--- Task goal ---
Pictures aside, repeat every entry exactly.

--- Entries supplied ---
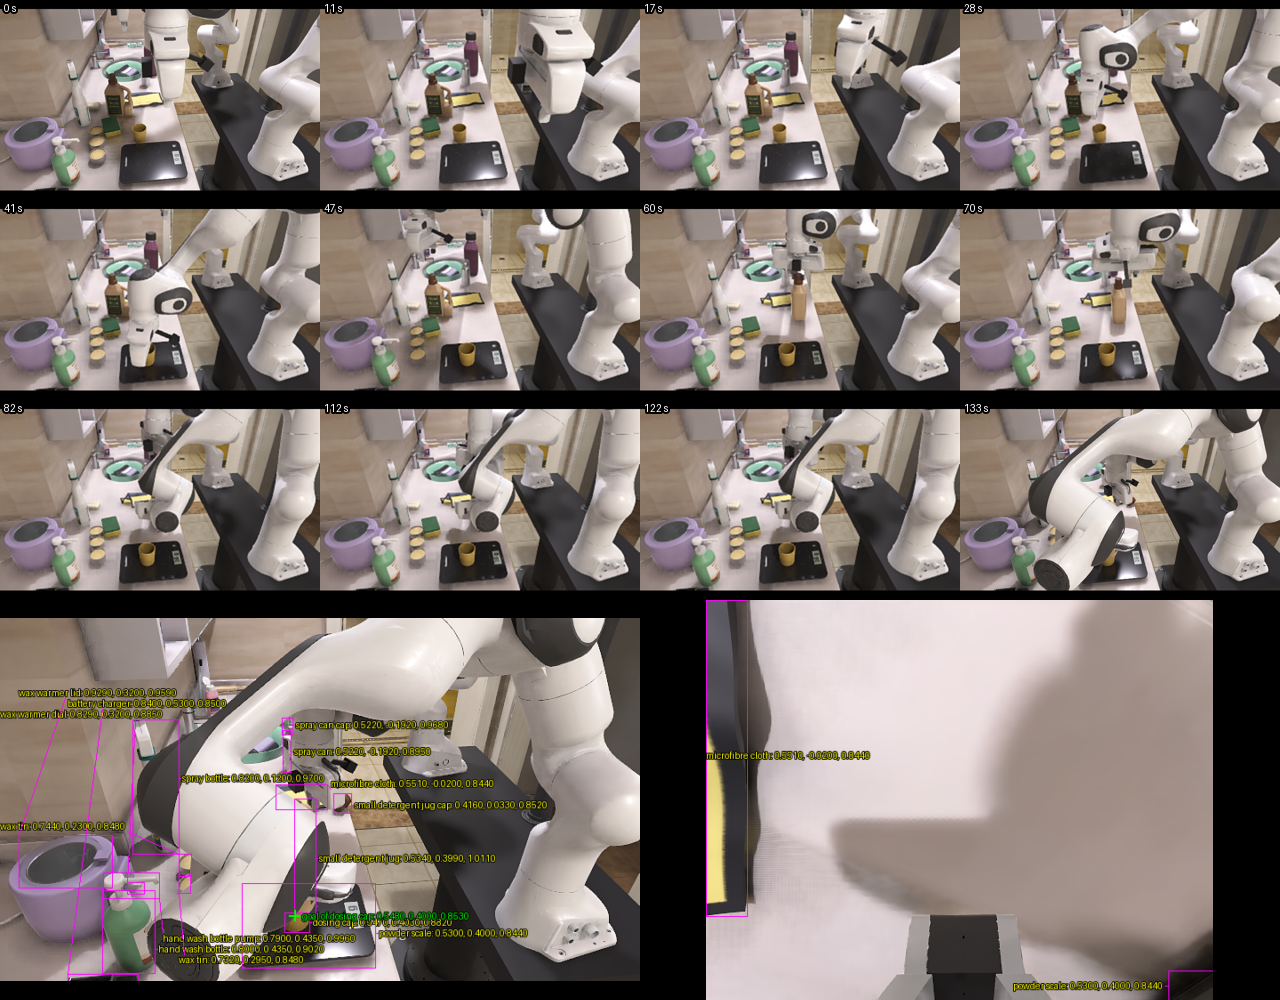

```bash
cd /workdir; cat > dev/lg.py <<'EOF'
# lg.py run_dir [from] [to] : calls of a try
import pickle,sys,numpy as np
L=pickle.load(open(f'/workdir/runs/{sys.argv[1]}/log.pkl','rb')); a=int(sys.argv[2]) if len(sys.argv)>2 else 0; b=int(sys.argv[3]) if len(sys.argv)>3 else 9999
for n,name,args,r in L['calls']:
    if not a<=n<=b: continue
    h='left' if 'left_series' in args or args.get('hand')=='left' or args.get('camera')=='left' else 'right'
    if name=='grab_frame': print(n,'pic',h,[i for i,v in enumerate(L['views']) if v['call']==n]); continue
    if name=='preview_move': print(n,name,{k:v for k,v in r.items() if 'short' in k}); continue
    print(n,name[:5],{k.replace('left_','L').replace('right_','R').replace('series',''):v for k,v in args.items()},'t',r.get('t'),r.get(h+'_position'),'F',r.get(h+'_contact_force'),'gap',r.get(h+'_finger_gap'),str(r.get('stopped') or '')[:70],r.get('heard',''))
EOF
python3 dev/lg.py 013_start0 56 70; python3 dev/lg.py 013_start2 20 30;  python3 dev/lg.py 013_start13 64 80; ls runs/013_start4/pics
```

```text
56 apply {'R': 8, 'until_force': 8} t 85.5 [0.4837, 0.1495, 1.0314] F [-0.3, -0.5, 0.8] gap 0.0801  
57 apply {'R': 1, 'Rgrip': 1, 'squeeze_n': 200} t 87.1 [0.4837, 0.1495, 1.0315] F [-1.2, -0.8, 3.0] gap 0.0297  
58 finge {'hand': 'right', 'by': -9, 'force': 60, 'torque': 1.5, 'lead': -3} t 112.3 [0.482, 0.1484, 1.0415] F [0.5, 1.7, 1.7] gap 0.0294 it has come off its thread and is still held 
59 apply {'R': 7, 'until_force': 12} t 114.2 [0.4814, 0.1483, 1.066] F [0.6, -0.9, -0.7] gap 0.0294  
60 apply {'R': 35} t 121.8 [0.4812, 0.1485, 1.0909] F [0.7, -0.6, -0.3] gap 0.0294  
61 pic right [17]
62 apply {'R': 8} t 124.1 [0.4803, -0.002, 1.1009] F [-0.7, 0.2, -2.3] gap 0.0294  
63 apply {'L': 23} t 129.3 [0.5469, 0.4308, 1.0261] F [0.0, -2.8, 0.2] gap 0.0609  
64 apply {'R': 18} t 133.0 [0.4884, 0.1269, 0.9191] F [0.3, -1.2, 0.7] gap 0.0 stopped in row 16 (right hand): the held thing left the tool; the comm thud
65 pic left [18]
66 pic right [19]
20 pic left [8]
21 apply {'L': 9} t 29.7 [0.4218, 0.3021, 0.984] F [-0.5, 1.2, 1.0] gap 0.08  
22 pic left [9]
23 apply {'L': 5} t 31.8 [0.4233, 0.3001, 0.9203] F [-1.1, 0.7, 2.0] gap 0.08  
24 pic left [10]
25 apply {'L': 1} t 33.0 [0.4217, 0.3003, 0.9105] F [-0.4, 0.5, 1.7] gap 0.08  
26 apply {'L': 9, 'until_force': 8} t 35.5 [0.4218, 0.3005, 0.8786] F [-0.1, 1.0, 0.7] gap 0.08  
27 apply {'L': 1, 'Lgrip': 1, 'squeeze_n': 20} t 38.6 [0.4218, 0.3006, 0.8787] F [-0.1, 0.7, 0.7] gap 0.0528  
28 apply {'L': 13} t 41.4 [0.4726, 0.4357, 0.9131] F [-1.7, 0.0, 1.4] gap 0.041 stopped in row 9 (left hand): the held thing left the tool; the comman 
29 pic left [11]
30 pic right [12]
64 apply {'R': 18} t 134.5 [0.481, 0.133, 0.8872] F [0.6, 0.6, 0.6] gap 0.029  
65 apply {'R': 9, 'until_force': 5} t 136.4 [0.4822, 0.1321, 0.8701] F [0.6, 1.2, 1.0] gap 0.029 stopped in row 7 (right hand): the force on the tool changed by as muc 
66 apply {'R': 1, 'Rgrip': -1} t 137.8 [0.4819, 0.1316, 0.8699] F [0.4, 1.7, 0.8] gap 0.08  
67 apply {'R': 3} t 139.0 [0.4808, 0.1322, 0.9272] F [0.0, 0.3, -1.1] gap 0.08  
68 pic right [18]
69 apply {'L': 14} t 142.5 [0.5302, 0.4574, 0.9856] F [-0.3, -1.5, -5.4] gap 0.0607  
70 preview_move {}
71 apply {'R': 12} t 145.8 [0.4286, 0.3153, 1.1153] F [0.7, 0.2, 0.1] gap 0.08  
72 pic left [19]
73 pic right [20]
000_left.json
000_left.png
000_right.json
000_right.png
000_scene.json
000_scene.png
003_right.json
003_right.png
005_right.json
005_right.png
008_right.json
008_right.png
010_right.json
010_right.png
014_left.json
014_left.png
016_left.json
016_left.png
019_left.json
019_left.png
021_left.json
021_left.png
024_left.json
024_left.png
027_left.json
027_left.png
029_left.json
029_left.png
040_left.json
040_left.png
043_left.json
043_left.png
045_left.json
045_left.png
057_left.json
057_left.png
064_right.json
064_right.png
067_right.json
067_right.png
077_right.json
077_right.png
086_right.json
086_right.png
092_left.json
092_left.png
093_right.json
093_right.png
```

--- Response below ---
```bash
cd /workdir; cat > dev/lg.py <<'EOF'
# lg.py run_dir [from] [to] : calls of a try
import pickle,sys,numpy as np
L=pickle.load(open(f'/workdir/runs/{sys.argv[1]}/log.pkl','rb')); a=int(sys.argv[2]) if len(sys.argv)>2 else 0; b=int(sys.argv[3]) if len(sys.argv)>3 else 9999
for n,name,args,r in L['calls']:
    if not a<=n<=b: continue
    h='left' if 'left_series' in args or args.get('hand')=='left' or args.get('camera')=='left' else 'right'
    if name=='grab_frame': print(n,'pic',h,[i for i,v in enumerate(L['views']) if v['call']==n]); continue
    if name=='preview_move': print(n,name,{k:v for k,v in r.items() if 'short' in k}); continue
    print(n,name[:5],{k.replace('left_','L').replace('right_','R').replace('series',''):v for k,v in args.items()},'t',r.get('t'),r.get(h+'_position'),'F',r.get(h+'_contact_force'),'gap',r.get(h+'_finger_gap'),str(r.get('stopped') or '')[:70],r.get('heard',''))
EOF
python3 dev/lg.py 013_start0 56 70; python3 dev/lg.py 013_start2 20 30;  python3 dev/lg.py 013_start13 64 80; ls runs/013_start4/pics
```

```text
56 apply {'R': 8, 'until_force': 8} t 85.5 [0.4837, 0.1495, 1.0314] F [-0.3, -0.5, 0.8] gap 0.0801  
57 apply {'R': 1, 'Rgrip': 1, 'squeeze_n': 200} t 87.1 [0.4837, 0.1495, 1.0315] F [-1.2, -0.8, 3.0] gap 0.0297  
58 finge {'hand': 'right', 'by': -9, 'force': 60, 'torque': 1.5, 'lead': -3} t 112.3 [0.482, 0.1484, 1.0415] F [0.5, 1.7, 1.7] gap 0.0294 it has come off its thread and is still held 
59 apply {'R': 7, 'until_force': 12} t 114.2 [0.4814, 0.1483, 1.066] F [0.6, -0.9, -0.7] gap 0.0294  
60 apply {'R': 35} t 121.8 [0.4812, 0.1485, 1.0909] F [0.7, -0.6, -0.3] gap 0.0294  
61 pic right [17]
62 apply {'R': 8} t 124.1 [0.4803, -0.002, 1.1009] F [-0.7, 0.2, -2.3] gap 0.0294  
63 apply {'L': 23} t 129.3 [0.5469, 0.4308, 1.0261] F [0.0, -2.8, 0.2] gap 0.0609  
64 apply {'R': 18} t 133.0 [0.4884, 0.1269, 0.9191] F [0.3, -1.2, 0.7] gap 0.0 stopped in row 16 (right hand): the held thing left the tool; the comm thud
65 pic left [18]
66 pic right [19]
20 pic left [8]
21 apply {'L': 9} t 29.7 [0.4218, 0.3021, 0.984] F [-0.5, 1.2, 1.0] gap 0.08  
22 pic left [9]
23 apply {'L': 5} t 31.8 [0.4233, 0.3001, 0.9203] F [-1.1, 0.7, 2.0] gap 0.08  
24 pic left [10]
25 apply {'L': 1} t 33.0 [0.4217, 0.3003, 0.9105] F [-0.4, 0.5, 1.7] gap 0.08  
26 apply {'L': 9, 'until_force': 8} t 35.5 [0.4218, 0.3005, 0.8786] F [-0.1, 1.0, 0.7] gap 0.08  
27 apply {'L': 1, 'Lgrip': 1, 'squeeze_n': 20} t 38.6 [0.4218, 0.3006, 0.8787] F [-0.1, 0.7, 0.7] gap 0.0528  
28 apply {'L': 13} t 41.4 [0.4726, 0.4357, 0.9131] F [-1.7, 0.0, 1.4] gap 0.041 stopped in row 9 (left hand): the held thing left the tool; the comman 
29 pic left [11]
30 pic right [12]
64 apply {'R': 18} t 134.5 [0.481, 0.133, 0.8872] F [0.6, 0.6, 0.6] gap 0.029  
65 apply {'R': 9, 'until_force': 5} t 136.4 [0.4822, 0.1321, 0.8701] F [0.6, 1.2, 1.0] gap 0.029 stopped in row 7 (right hand): the force on the tool changed by as muc 
66 apply {'R': 1, 'Rgrip': -1} t 137.8 [0.4819, 0.1316, 0.8699] F [0.4, 1.7, 0.8] gap 0.08  
67 apply {'R': 3} t 139.0 [0.4808, 0.1322, 0.9272] F [0.0, 0.3, -1.1] gap 0.08  
68 pic right [18]
69 apply {'L': 14} t 142.5 [0.5302, 0.4574, 0.9856] F [-0.3, -1.5, -5.4] gap 0.0607  
70 preview_move {}
71 apply {'R': 12} t 145.8 [0.4286, 0.3153, 1.1153] F [0.7, 0.2, 0.1] gap 0.08  
72 pic left [19]
73 pic right [20]
000_left.json
000_left.png
000_right.json
000_right.png
000_scene.json
000_scene.png
003_right.json
003_right.png
005_right.json
005_right.png
008_right.json
008_right.png
010_right.json
010_right.png
014_left.json
014_left.png
016_left.json
016_left.png
019_left.json
019_left.png
021_left.json
021_left.png
024_left.json
024_left.png
027_left.json
027_left.png
029_left.json
029_left.png
040_left.json
040_left.png
043_left.json
043_left.png
045_left.json
045_left.png
057_left.json
057_left.png
064_right.json
064_right.png
067_right.json
067_right.png
077_right.json
077_right.png
086_right.json
086_right.png
092_left.json
092_left.png
093_right.json
093_right.png
```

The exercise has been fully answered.